Nation of Language müssen immer noch ein wenig an ihrem Bühnen-Charisma arbeiten, überzeugen aber mit der Qualität ihrer ergreifenden Synth-Pop-Songs und der offensichtlich erkennbaren Freundschaft innerhalb der Band. „We say it all the time in Germany: Thanks for inventing the music we make“, sagt Sänger Ian Richard Devaney an einer Stelle und man wünscht sich kurz und heftig eine Welt herbei, in der auch die deutschen Kartoffeln Can und Kraftwerk abfeiern und nicht Rammstein und Scooter. Auf der Hautbühne sorgen Balming Tiger aus Südkorea für Bewegung mit einer Musik, die sie selbst Alternative-K-Pop nennen. Mit dem aktuellen K-Pop-Hype hat ihr Genre-Hybrid zwar wenig zu tun, aber immerhin haben sie ein Feature von BTS-Bandleader RM – und es ist gut und wichtig, dass auch die Indie-Szene Südkoreas mal Aufmerksamkeit bekommt und nicht immer von den großen Export-Zugpferden von BTS und Stray Kids bis Blackpink und New Jeans überstrahlt wird.
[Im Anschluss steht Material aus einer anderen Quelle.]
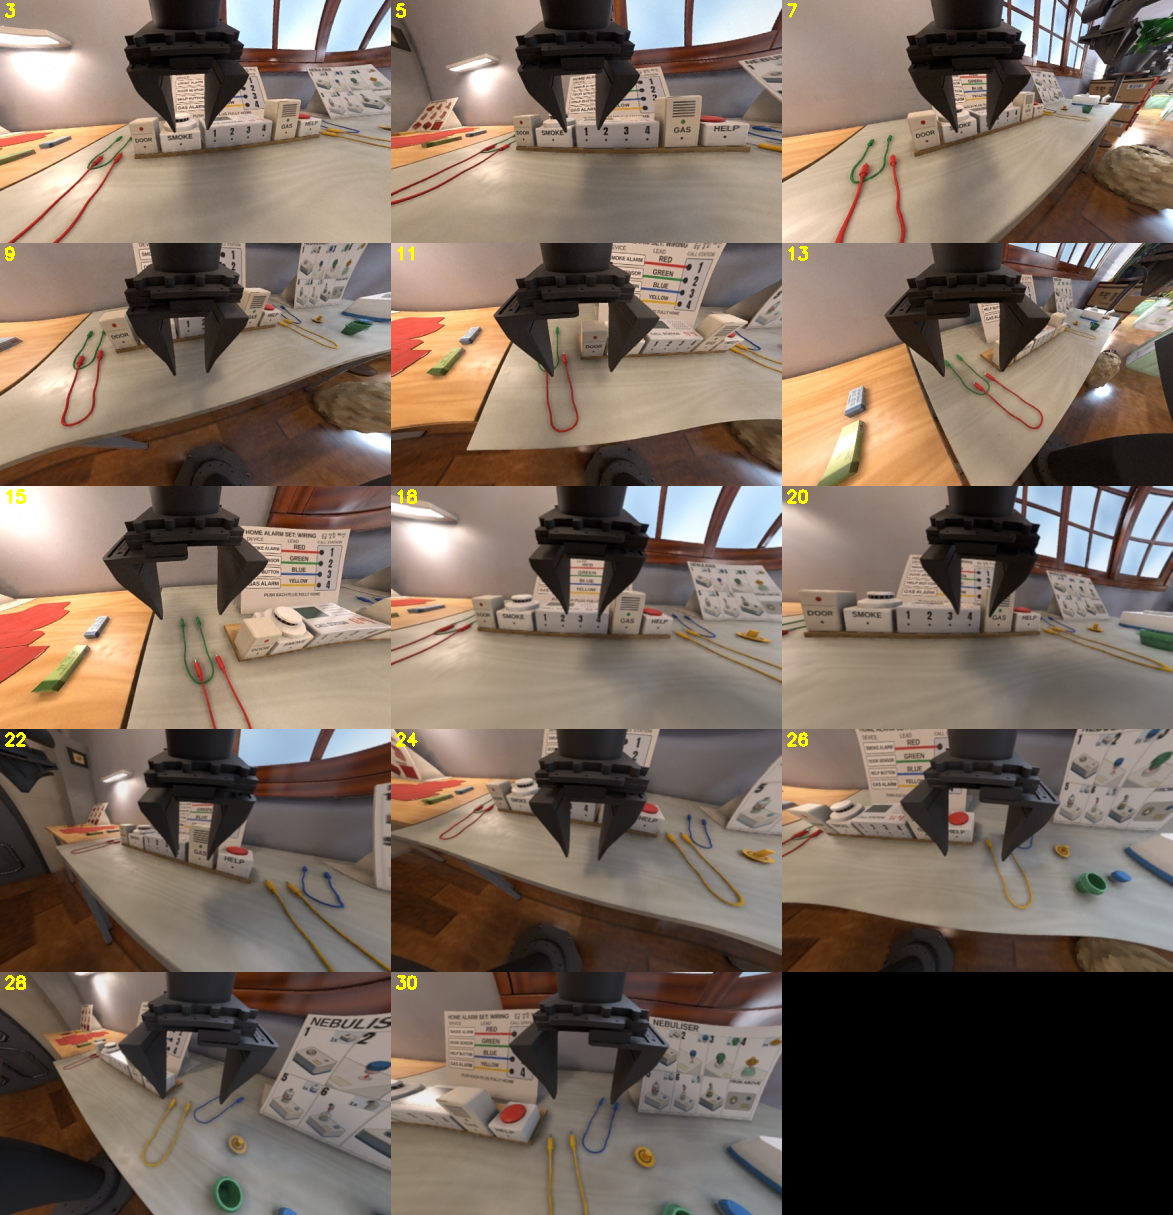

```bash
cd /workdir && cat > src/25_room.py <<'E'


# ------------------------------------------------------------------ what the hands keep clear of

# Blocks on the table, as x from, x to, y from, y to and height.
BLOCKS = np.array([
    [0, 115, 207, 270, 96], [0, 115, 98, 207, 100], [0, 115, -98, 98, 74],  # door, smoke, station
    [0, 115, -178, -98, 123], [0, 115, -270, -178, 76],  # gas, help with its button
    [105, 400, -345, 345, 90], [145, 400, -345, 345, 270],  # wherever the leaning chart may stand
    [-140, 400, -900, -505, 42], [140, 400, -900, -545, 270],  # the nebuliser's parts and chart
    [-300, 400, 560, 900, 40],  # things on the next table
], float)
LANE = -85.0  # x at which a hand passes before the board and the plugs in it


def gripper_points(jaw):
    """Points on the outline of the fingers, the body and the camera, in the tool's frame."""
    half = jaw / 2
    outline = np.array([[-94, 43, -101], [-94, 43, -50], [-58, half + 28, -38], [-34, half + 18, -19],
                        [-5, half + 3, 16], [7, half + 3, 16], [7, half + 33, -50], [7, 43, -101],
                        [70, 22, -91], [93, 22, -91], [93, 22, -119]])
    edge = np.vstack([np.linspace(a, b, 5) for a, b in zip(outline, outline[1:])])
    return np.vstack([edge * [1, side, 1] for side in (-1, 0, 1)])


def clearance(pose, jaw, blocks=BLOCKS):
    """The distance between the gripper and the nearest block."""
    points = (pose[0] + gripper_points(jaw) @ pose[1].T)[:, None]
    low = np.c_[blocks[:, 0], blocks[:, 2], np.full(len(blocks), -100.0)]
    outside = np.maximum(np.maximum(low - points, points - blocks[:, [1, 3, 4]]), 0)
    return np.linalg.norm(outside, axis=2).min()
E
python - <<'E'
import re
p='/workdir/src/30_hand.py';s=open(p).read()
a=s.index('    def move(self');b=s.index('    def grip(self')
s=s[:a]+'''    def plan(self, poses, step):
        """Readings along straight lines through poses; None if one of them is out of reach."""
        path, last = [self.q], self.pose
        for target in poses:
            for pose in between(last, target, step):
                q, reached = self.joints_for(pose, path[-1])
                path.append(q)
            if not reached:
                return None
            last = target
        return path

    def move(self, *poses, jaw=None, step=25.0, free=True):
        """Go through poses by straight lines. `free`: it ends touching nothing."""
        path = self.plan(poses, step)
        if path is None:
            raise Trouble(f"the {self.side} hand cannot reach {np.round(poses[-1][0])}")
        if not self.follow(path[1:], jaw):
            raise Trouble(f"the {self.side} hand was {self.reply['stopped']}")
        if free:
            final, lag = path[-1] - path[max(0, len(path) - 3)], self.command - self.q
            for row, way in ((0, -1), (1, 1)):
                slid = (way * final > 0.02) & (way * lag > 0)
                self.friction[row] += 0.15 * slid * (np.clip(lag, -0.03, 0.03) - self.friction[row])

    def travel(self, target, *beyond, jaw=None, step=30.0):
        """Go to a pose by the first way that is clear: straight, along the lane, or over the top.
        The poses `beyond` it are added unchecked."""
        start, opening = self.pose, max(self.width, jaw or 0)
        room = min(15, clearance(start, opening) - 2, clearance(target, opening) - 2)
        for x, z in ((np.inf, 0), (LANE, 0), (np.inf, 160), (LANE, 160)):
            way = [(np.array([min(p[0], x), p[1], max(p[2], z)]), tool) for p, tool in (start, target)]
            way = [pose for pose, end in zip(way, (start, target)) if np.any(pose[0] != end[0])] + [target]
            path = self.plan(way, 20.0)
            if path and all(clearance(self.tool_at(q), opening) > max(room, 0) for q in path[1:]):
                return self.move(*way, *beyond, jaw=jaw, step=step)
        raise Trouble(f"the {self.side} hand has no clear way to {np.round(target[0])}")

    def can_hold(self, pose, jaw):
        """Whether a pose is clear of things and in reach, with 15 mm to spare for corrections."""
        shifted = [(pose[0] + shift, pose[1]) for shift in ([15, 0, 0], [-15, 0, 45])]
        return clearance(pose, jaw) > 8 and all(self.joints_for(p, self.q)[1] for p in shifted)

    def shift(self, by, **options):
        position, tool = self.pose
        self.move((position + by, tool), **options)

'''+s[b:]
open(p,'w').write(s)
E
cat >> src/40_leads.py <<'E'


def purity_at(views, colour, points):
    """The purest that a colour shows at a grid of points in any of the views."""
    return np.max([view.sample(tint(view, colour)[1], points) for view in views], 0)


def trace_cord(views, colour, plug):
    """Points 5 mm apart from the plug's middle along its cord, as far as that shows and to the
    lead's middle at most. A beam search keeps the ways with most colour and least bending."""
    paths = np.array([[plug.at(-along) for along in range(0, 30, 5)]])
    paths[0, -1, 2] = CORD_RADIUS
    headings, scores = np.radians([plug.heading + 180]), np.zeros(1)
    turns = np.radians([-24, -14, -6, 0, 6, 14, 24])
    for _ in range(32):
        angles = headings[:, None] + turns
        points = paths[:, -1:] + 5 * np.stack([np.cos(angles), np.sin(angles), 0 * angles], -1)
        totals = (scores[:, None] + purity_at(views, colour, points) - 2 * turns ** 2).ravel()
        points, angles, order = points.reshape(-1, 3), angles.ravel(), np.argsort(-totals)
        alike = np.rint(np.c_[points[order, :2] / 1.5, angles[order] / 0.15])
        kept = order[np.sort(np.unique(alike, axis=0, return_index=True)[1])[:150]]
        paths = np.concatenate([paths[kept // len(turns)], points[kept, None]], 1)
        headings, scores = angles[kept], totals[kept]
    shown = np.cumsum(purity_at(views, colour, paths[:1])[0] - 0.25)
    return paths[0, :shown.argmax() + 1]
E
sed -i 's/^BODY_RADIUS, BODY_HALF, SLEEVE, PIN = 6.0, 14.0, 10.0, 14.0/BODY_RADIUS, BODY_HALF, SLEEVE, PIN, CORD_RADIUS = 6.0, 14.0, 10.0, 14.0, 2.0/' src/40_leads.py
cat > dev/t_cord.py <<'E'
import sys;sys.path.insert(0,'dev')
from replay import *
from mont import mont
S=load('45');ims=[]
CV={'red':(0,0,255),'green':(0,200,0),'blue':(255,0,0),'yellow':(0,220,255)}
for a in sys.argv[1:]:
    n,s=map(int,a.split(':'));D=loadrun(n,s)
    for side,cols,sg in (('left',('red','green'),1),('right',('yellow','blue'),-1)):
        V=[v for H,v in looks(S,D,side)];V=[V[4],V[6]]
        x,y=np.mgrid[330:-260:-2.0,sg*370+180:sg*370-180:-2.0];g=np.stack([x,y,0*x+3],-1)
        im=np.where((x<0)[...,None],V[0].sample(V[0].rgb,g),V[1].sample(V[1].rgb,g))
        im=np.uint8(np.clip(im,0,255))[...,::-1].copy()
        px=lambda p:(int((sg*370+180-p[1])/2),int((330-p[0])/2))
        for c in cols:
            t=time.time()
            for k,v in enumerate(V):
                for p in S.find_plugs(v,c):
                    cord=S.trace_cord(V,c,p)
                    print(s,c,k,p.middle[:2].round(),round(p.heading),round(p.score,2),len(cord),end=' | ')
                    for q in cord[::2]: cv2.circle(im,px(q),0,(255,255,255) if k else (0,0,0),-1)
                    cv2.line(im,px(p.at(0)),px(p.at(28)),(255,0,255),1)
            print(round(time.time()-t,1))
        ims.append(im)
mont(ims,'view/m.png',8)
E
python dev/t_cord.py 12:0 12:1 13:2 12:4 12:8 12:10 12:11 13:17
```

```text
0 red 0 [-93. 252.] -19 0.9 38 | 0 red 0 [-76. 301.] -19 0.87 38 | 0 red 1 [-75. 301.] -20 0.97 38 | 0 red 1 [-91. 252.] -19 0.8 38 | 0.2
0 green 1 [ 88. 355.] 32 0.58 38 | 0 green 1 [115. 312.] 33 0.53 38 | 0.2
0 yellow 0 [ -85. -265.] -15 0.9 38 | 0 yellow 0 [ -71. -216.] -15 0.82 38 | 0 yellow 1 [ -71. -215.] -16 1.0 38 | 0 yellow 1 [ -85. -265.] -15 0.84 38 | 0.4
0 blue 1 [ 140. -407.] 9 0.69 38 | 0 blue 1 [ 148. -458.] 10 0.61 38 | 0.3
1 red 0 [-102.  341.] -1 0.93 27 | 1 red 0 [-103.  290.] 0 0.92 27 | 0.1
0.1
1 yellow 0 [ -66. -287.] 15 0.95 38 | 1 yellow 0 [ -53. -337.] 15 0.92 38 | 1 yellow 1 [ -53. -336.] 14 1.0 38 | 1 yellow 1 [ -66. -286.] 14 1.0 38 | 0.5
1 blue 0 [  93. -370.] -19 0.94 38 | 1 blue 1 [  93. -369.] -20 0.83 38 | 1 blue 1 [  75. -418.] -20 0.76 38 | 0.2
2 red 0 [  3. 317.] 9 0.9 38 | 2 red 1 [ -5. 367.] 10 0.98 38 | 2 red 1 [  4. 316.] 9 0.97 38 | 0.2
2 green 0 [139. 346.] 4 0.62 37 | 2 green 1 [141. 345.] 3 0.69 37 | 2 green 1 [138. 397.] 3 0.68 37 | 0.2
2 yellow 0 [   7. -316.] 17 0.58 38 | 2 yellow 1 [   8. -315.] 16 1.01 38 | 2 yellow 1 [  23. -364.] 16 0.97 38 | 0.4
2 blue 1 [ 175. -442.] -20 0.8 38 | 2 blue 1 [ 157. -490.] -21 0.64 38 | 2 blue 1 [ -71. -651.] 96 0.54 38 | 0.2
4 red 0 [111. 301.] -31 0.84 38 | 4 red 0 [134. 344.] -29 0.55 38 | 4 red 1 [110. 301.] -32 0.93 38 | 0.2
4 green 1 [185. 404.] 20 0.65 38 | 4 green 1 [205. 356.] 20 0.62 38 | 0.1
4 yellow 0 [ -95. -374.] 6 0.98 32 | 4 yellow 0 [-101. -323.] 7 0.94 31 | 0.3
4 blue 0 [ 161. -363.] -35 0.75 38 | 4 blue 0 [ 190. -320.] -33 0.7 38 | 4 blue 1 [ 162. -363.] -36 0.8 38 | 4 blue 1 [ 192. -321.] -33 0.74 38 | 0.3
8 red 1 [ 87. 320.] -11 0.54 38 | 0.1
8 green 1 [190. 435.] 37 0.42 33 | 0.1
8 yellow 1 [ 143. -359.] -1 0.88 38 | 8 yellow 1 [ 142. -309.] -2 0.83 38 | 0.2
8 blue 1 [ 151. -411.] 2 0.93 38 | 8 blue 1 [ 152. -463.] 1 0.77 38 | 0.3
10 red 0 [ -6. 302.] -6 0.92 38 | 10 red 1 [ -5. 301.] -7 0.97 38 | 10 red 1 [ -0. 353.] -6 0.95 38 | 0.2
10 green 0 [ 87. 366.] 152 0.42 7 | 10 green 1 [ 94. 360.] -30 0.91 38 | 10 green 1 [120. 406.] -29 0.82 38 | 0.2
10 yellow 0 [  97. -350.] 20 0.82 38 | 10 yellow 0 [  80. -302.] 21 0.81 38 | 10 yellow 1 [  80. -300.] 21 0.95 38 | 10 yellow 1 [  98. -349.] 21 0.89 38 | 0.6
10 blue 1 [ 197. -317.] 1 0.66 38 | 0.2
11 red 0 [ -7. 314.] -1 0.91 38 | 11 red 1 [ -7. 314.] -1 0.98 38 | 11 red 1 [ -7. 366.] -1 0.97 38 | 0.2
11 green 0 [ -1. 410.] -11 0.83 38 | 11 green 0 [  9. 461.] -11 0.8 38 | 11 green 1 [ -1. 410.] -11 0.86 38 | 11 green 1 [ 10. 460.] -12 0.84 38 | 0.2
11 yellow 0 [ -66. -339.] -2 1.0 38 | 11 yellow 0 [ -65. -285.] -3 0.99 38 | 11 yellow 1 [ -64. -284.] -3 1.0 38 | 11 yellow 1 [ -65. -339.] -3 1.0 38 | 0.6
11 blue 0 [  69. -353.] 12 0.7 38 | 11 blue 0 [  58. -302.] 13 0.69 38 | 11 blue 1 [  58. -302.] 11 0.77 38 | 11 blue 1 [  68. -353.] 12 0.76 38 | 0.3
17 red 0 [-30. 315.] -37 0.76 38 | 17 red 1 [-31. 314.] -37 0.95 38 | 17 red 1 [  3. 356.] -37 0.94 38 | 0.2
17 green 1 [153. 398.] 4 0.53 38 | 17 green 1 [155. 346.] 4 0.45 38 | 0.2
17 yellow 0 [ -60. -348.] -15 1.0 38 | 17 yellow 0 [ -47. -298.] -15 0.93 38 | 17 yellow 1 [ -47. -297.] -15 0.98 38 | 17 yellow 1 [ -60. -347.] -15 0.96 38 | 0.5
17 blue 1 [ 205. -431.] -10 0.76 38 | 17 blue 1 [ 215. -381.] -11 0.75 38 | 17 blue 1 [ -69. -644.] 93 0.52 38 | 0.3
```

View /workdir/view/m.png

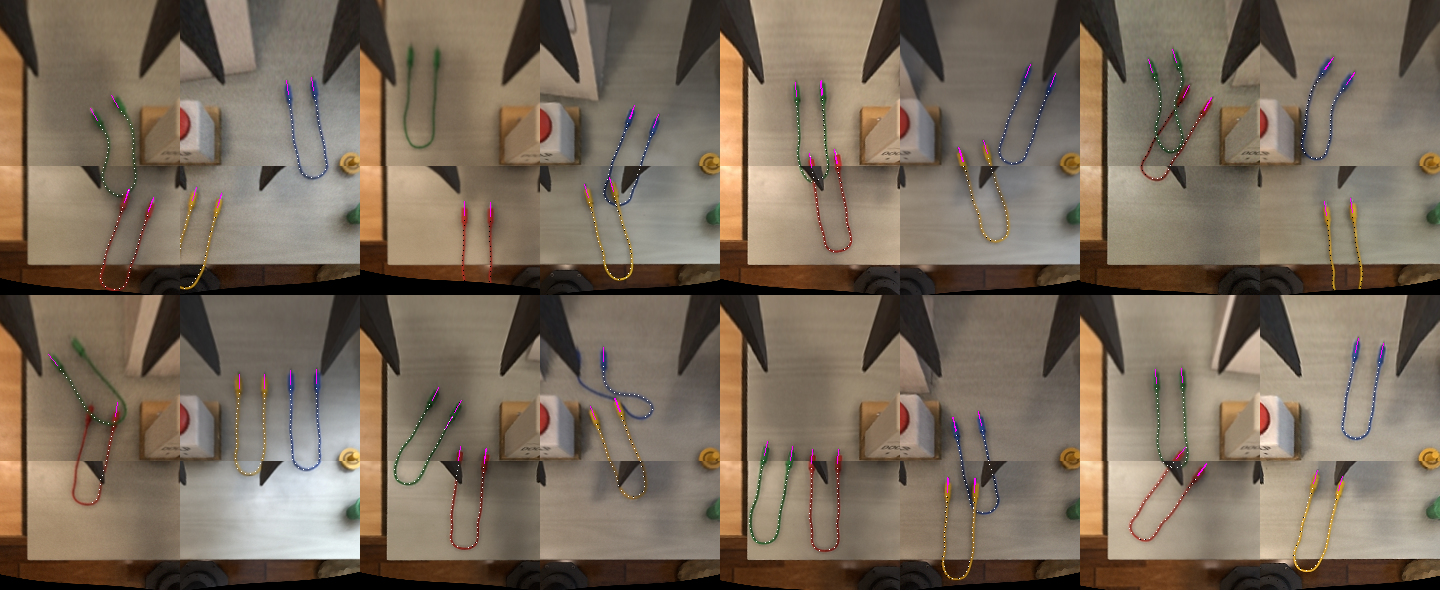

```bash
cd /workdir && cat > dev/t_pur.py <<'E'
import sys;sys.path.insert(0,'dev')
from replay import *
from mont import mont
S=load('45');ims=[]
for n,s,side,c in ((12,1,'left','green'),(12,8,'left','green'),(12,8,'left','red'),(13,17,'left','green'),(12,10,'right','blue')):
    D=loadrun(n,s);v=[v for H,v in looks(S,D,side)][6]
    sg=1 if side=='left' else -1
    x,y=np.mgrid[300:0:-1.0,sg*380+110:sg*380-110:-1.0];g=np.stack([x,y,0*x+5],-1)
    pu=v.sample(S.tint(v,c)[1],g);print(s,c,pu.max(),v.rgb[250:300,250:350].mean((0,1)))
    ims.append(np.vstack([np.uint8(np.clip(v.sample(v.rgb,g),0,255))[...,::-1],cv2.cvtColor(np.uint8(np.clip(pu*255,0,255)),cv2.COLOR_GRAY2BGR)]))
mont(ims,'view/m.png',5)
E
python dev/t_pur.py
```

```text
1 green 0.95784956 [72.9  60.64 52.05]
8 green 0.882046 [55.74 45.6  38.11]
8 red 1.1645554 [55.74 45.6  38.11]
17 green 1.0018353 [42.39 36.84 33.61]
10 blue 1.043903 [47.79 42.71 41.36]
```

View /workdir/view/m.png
Mit Tom Odell, der leider zu wenig von seinen schönen Pianoliedern des letzten Albums spielt, und Leoniden sorgt das Haldern-Booking dann mal für ein wenig Crowdpleasing im besten Sinne, bevor Hamish Hawk (der wenig aussieht wie Schottlands junger Marius Müller-Westernhagen) mit seinem Divine-Comedy-haften Songwriter-Pop und Panic Shack mit ihrem feministischen Punk das Spiegelzelt abschließen.

Haldern Pop 2023

Der Freitag: depressive Messen und die typische Haldern-Grätsche

Am Freitag leider verpasst, aber von vielen für sehr gut befunden: Lie Ning, der die Haldern Kirche mit queeren, utopischen Vibes erfüllte. Was für ein Sänger! Was für ein Typ! Am Nachmittag bat dann Tristan Brusch zur Messe, der große Freude daran hatte, vor dem Altar, von Suff, Depression, Mord und leichter Liebe zu singen. Sowieso einer der besten deutschsprachigen Songwriter unserer Zeit, sorgte er auch für die ehrlichste und schönste Ansage des Wochenendes: „Ich habe auch ein paar tröstliche Songs, aber mir geht es gerade einfach zu gut. Deshalb kann ich all meine traurigen Stücke spielen und euch zu Tode deprimieren.“ Danke dafür, Tristan! „Am Herz vorbei“, „Am Rest“, „Oh Lord“ und „Baggersee“ waren so ergreifend, dass wir dir glatt verzeihen, dass du nicht „2006“ und „Zwei Wunder am Tag“ gespielt hast – die hätten dann aber vielleicht auch dich doch zu Tode deprimiert.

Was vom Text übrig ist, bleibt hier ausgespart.